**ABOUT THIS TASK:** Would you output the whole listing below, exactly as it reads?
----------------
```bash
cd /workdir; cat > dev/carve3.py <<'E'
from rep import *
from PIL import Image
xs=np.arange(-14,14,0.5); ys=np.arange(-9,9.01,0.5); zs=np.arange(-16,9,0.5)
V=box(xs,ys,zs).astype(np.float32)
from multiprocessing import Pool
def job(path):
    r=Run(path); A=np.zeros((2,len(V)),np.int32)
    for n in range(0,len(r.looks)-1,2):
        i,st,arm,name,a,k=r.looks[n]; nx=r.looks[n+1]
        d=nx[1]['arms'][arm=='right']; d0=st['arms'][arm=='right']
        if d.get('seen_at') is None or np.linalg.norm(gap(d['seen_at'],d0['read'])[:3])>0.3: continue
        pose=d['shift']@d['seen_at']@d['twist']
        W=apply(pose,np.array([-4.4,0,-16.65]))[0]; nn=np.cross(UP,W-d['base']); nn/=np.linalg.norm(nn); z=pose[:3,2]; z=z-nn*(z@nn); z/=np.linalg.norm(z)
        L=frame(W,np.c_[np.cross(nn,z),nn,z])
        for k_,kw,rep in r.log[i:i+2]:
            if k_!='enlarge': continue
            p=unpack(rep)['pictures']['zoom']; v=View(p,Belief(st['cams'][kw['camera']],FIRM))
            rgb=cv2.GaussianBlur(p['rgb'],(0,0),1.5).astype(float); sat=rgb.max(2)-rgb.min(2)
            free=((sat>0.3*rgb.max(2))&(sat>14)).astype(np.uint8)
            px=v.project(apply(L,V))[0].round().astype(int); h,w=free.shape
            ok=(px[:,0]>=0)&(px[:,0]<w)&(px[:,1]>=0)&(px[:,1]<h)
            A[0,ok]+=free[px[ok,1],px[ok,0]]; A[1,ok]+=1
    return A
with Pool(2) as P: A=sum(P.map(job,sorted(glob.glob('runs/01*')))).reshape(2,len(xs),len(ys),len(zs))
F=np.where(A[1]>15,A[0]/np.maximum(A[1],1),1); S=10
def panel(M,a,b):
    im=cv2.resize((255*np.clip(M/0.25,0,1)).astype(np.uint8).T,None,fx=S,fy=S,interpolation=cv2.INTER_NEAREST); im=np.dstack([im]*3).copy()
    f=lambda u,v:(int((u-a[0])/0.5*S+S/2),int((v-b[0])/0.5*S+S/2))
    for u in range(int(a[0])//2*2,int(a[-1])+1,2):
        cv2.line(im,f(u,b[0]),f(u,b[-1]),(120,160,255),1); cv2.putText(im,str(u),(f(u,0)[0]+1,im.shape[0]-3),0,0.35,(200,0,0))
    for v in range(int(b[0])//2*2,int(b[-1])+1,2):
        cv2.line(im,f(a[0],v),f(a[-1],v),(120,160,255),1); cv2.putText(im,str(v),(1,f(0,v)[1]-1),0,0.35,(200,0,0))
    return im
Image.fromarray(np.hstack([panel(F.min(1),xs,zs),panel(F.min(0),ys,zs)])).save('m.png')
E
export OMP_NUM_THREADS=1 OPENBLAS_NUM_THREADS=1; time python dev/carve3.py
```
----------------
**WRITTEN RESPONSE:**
```bash
cd /workdir; cat > dev/carve3.py <<'E'
from rep import *
from PIL import Image
xs=np.arange(-14,14,0.5); ys=np.arange(-9,9.01,0.5); zs=np.arange(-16,9,0.5)
V=box(xs,ys,zs).astype(np.float32)
from multiprocessing import Pool
def job(path):
    r=Run(path); A=np.zeros((2,len(V)),np.int32)
    for n in range(0,len(r.looks)-1,2):
        i,st,arm,name,a,k=r.looks[n]; nx=r.looks[n+1]
        d=nx[1]['arms'][arm=='right']; d0=st['arms'][arm=='right']
        if d.get('seen_at') is None or np.linalg.norm(gap(d['seen_at'],d0['read'])[:3])>0.3: continue
        pose=d['shift']@d['seen_at']@d['twist']
        W=apply(pose,np.array([-4.4,0,-16.65]))[0]; nn=np.cross(UP,W-d['base']); nn/=np.linalg.norm(nn); z=pose[:3,2]; z=z-nn*(z@nn); z/=np.linalg.norm(z)
        L=frame(W,np.c_[np.cross(nn,z),nn,z])
        for k_,kw,rep in r.log[i:i+2]:
            if k_!='enlarge': continue
            p=unpack(rep)['pictures']['zoom']; v=View(p,Belief(st['cams'][kw['camera']],FIRM))
            rgb=cv2.GaussianBlur(p['rgb'],(0,0),1.5).astype(float); sat=rgb.max(2)-rgb.min(2)
            free=((sat>0.3*rgb.max(2))&(sat>14)).astype(np.uint8)
            px=v.project(apply(L,V))[0].round().astype(int); h,w=free.shape
            ok=(px[:,0]>=0)&(px[:,0]<w)&(px[:,1]>=0)&(px[:,1]<h)
            A[0,ok]+=free[px[ok,1],px[ok,0]]; A[1,ok]+=1
    return A
with Pool(2) as P: A=sum(P.map(job,sorted(glob.glob('runs/01*')))).reshape(2,len(xs),len(ys),len(zs))
F=np.where(A[1]>15,A[0]/np.maximum(A[1],1),1); S=10
def panel(M,a,b):
    im=cv2.resize((255*np.clip(M/0.25,0,1)).astype(np.uint8).T,None,fx=S,fy=S,interpolation=cv2.INTER_NEAREST); im=np.dstack([im]*3).copy()
    f=lambda u,v:(int((u-a[0])/0.5*S+S/2),int((v-b[0])/0.5*S+S/2))
    for u in range(int(a[0])//2*2,int(a[-1])+1,2):
        cv2.line(im,f(u,b[0]),f(u,b[-1]),(120,160,255),1); cv2.putText(im,str(u),(f(u,0)[0]+1,im.shape[0]-3),0,0.35,(200,0,0))
    for v in range(int(b[0])//2*2,int(b[-1])+1,2):
        cv2.line(im,f(a[0],v),f(a[-1],v),(120,160,255),1); cv2.putText(im,str(v),(1,f(0,v)[1]-1),0,0.35,(200,0,0))
    return im
Image.fromarray(np.hstack([panel(F.min(1),xs,zs),panel(F.min(0),ys,zs)])).save('m.png')
E
export OMP_NUM_THREADS=1 OPENBLAS_NUM_THREADS=1; time python dev/carve3.py
```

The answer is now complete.